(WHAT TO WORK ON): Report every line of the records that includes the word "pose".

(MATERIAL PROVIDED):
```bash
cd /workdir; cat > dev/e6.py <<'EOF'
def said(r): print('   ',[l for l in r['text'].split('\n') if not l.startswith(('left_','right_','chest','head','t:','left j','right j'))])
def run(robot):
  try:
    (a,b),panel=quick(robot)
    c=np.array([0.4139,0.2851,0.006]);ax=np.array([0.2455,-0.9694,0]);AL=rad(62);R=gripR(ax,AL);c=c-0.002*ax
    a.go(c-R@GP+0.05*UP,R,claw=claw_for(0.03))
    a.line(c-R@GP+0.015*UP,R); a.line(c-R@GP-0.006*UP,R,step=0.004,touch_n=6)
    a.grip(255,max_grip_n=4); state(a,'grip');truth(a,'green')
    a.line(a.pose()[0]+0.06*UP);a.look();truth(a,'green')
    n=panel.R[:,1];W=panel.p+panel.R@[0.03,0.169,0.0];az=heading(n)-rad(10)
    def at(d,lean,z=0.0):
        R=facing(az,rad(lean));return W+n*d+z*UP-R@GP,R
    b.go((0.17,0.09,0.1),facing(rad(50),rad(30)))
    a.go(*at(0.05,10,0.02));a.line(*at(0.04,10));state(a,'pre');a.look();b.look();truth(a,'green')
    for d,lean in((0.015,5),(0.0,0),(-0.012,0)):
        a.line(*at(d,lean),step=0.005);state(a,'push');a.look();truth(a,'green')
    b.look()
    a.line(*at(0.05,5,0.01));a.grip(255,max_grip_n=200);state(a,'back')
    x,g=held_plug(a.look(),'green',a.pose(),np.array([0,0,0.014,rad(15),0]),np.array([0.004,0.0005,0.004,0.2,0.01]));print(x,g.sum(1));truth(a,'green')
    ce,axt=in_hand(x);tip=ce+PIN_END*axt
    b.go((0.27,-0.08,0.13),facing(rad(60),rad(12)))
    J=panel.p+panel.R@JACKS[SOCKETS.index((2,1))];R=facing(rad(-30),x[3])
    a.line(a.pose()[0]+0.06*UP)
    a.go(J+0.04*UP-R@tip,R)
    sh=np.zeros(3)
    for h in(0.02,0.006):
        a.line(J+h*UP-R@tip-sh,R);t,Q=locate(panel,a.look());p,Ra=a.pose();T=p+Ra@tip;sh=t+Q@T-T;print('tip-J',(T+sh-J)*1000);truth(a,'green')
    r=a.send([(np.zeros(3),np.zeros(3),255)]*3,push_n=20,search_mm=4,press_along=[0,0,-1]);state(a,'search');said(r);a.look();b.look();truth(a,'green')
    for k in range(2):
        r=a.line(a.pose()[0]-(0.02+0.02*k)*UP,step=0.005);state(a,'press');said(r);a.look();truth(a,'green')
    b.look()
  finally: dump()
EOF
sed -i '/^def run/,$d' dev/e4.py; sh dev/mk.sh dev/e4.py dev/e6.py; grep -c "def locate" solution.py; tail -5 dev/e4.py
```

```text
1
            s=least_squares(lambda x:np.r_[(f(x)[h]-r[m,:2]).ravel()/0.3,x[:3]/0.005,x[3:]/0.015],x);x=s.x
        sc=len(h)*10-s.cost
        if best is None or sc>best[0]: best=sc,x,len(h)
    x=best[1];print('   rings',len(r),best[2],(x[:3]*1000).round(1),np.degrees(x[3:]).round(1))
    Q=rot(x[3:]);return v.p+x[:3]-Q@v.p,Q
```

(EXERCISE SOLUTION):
    a.line(a.pose()[0]+0.06*UP);a.look();truth(a,'green')
    x,g=held_plug(a.look(),'green',a.pose(),np.array([0,0,0.014,rad(15),0]),np.array([0.004,0.0005,0.004,0.2,0.01]));print(x,g.sum(1));truth(a,'green')
    a.line(a.pose()[0]+0.06*UP)
        a.line(J+h*UP-R@tip-sh,R);t,Q=locate(panel,a.look());p,Ra=a.pose();T=p+Ra@tip;sh=t+Q@T-T;print('tip-J',(T+sh-J)*1000);truth(a,'green')
        r=a.line(a.pose()[0]-(0.02+0.02*k)*UP,step=0.005);state(a,'press');said(r);a.look();truth(a,'green')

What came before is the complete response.